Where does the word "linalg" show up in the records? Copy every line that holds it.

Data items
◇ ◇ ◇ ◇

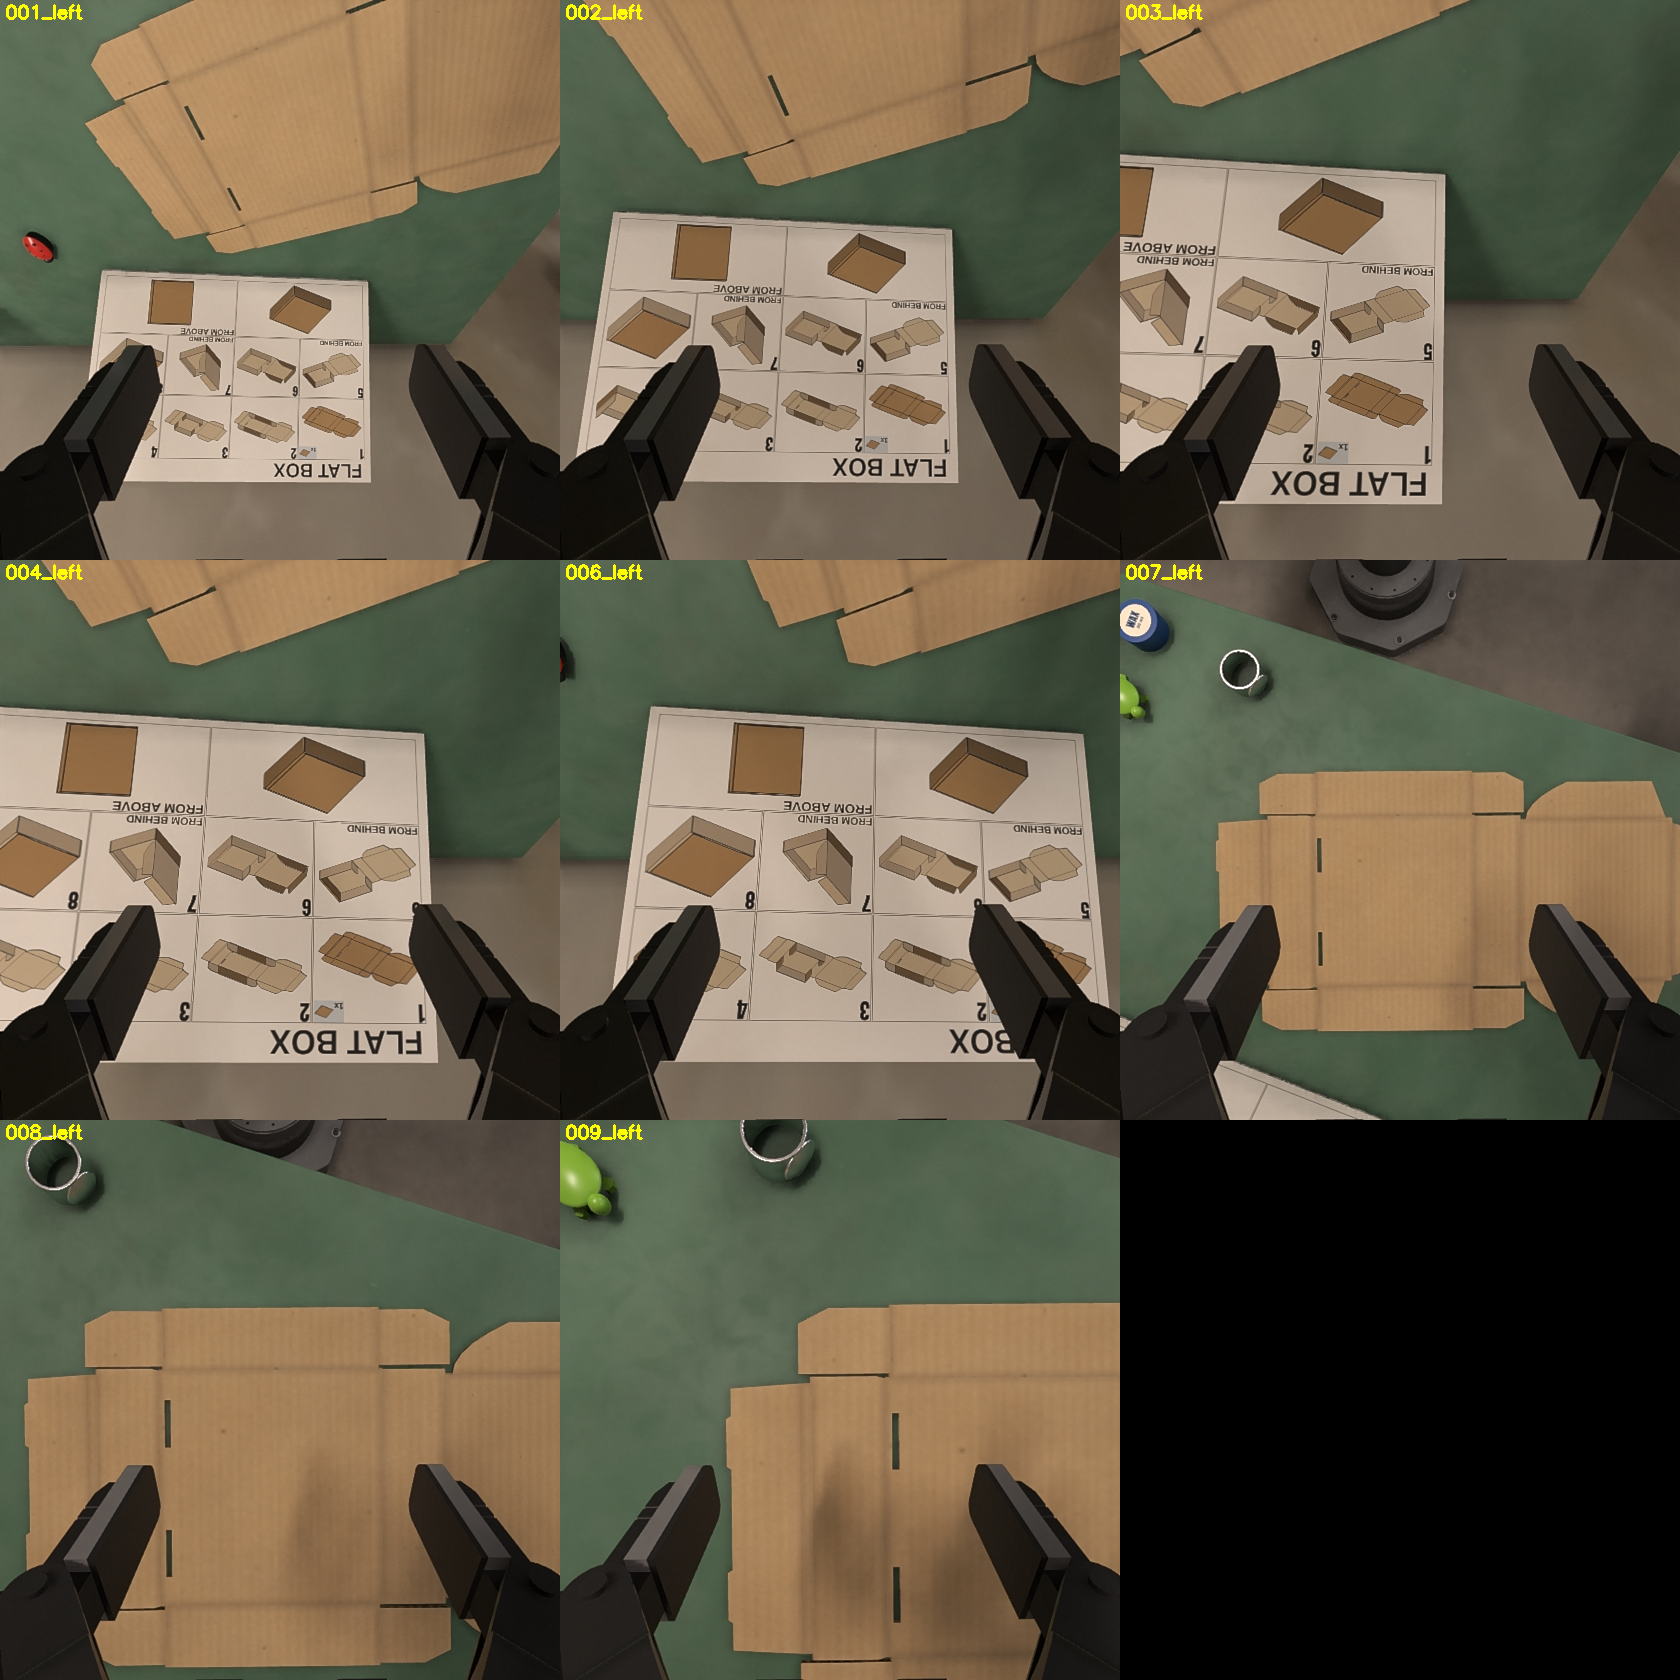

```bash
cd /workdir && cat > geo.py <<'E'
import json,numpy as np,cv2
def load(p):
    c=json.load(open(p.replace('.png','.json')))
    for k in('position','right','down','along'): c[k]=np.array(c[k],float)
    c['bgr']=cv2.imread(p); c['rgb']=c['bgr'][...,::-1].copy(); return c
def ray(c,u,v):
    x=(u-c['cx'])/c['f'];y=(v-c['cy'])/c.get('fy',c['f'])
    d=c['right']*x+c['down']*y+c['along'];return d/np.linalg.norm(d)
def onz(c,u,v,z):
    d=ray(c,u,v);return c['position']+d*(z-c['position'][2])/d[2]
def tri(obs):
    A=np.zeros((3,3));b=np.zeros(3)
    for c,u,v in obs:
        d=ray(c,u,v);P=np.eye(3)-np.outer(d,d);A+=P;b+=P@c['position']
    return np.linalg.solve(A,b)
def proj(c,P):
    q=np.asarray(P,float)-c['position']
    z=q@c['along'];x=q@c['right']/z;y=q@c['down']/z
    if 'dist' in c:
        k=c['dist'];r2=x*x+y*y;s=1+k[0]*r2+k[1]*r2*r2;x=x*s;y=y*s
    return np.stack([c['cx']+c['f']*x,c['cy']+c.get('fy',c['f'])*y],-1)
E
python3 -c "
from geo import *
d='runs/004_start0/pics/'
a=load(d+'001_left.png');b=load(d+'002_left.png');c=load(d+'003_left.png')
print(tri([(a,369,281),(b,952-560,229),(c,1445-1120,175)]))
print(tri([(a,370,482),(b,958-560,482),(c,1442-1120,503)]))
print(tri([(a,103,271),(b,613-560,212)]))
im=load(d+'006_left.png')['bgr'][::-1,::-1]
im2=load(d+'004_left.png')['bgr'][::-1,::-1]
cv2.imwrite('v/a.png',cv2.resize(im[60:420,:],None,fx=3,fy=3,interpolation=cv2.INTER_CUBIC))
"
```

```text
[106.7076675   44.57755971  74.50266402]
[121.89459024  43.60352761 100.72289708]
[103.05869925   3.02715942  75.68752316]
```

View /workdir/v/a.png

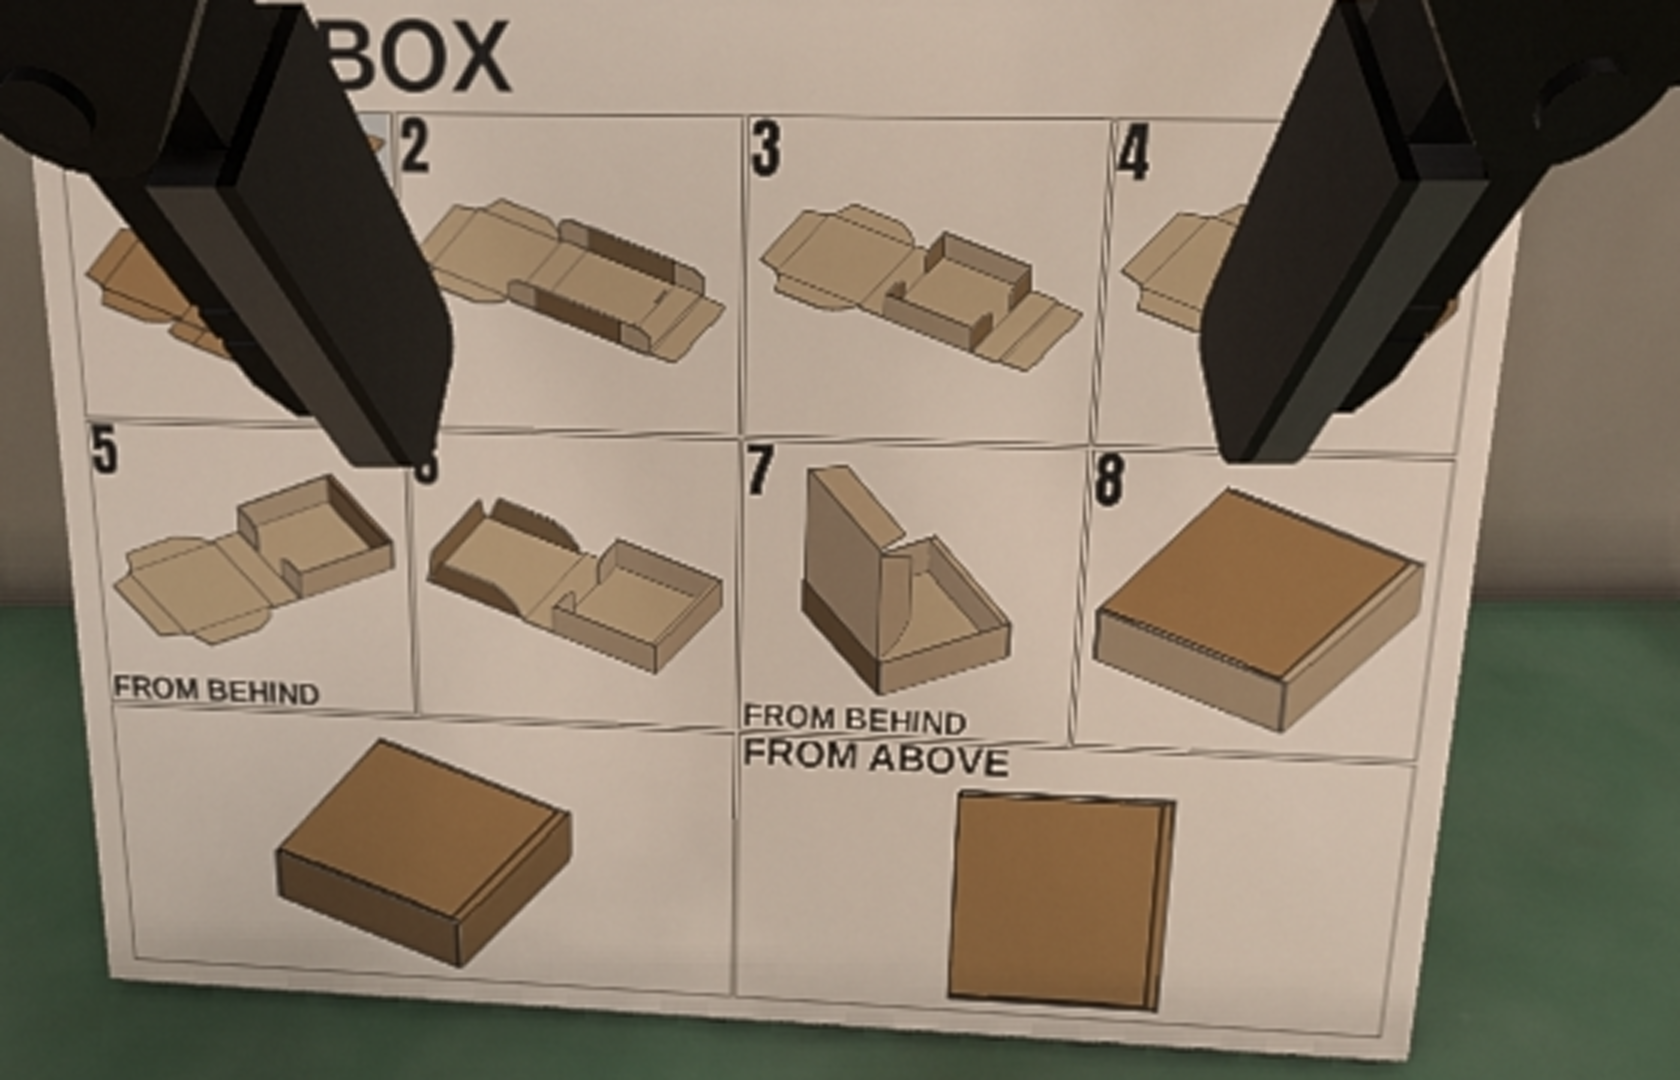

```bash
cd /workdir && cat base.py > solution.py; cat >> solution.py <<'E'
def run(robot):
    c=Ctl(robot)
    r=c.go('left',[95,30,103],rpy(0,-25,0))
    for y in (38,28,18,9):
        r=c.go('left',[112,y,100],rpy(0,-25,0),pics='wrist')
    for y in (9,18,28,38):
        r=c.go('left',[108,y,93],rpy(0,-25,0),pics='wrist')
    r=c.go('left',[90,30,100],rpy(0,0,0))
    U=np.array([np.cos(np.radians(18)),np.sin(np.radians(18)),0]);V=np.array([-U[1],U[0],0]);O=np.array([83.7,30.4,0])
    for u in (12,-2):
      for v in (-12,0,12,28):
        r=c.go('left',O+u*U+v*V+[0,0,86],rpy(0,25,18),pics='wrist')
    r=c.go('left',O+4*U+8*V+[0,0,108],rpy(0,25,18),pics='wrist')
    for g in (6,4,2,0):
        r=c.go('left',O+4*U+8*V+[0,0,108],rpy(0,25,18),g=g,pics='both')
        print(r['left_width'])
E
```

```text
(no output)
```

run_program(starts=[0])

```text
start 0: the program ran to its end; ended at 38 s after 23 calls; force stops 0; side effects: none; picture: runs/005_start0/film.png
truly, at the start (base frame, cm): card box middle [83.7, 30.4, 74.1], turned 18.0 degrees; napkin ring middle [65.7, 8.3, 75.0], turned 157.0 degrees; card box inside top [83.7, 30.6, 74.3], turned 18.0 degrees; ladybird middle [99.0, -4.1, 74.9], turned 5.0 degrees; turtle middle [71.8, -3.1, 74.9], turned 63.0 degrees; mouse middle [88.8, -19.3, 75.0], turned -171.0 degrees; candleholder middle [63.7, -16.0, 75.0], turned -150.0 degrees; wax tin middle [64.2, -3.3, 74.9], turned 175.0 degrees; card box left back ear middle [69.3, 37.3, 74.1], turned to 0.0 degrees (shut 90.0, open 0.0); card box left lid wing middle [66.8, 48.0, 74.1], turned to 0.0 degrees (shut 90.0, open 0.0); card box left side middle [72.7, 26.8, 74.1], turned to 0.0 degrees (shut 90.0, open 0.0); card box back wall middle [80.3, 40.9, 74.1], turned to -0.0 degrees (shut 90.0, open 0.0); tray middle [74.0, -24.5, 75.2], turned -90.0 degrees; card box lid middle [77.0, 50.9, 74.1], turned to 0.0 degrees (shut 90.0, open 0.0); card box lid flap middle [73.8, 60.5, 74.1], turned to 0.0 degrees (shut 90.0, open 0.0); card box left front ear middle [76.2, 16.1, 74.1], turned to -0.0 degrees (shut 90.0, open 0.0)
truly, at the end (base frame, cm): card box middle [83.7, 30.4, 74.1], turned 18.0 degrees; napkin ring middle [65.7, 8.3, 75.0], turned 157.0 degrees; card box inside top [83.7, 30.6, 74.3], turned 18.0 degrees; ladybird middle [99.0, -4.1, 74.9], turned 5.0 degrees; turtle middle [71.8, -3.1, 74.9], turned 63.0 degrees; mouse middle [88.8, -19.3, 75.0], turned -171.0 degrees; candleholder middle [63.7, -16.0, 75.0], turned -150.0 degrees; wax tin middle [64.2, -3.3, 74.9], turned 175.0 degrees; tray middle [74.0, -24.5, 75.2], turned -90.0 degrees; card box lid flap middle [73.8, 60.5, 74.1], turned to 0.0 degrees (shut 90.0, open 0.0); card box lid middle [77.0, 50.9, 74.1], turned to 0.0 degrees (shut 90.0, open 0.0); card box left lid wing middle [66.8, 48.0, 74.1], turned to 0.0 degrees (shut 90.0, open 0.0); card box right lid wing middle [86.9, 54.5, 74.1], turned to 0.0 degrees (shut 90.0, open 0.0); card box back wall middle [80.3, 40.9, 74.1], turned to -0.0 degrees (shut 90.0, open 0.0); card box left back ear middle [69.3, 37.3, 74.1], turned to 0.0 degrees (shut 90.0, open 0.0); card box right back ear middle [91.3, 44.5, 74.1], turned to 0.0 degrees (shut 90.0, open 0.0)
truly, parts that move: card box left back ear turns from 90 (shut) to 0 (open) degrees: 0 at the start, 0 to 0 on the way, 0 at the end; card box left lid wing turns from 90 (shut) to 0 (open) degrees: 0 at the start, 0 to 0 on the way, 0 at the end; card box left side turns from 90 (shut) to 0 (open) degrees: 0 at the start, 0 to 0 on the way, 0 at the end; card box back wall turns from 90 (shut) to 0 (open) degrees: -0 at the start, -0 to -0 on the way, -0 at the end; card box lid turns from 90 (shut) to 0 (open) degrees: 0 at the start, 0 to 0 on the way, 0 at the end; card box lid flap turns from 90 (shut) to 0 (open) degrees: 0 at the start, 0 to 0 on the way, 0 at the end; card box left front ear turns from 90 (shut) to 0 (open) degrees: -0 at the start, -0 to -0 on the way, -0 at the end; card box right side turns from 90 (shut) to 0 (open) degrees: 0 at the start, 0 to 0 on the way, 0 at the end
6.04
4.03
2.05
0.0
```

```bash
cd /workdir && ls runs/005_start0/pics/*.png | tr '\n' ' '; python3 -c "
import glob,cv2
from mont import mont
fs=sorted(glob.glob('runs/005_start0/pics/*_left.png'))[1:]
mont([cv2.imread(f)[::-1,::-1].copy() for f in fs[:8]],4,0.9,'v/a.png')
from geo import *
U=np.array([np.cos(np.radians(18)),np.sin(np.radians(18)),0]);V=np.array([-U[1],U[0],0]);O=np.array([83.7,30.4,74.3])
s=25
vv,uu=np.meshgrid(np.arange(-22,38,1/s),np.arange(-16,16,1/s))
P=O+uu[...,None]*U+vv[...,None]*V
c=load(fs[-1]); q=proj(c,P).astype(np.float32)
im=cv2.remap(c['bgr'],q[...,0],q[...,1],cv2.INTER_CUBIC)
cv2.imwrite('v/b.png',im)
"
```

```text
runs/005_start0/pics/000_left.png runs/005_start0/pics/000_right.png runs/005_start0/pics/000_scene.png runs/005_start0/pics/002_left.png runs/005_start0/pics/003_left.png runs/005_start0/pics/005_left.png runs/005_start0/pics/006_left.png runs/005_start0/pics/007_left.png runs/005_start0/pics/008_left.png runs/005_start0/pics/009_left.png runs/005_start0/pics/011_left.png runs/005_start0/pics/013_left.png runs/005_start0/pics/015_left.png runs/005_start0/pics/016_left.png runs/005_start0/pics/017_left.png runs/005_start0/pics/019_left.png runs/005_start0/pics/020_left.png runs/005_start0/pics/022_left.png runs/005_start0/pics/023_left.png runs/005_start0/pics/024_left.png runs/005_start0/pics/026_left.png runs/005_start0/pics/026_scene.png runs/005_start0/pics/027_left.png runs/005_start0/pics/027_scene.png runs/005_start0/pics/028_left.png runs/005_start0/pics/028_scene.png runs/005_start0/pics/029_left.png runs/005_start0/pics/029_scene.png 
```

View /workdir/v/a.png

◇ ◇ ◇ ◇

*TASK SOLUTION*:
    d=c['right']*x+c['down']*y+c['along'];return d/np.linalg.norm(d)
    return np.linalg.solve(A,b)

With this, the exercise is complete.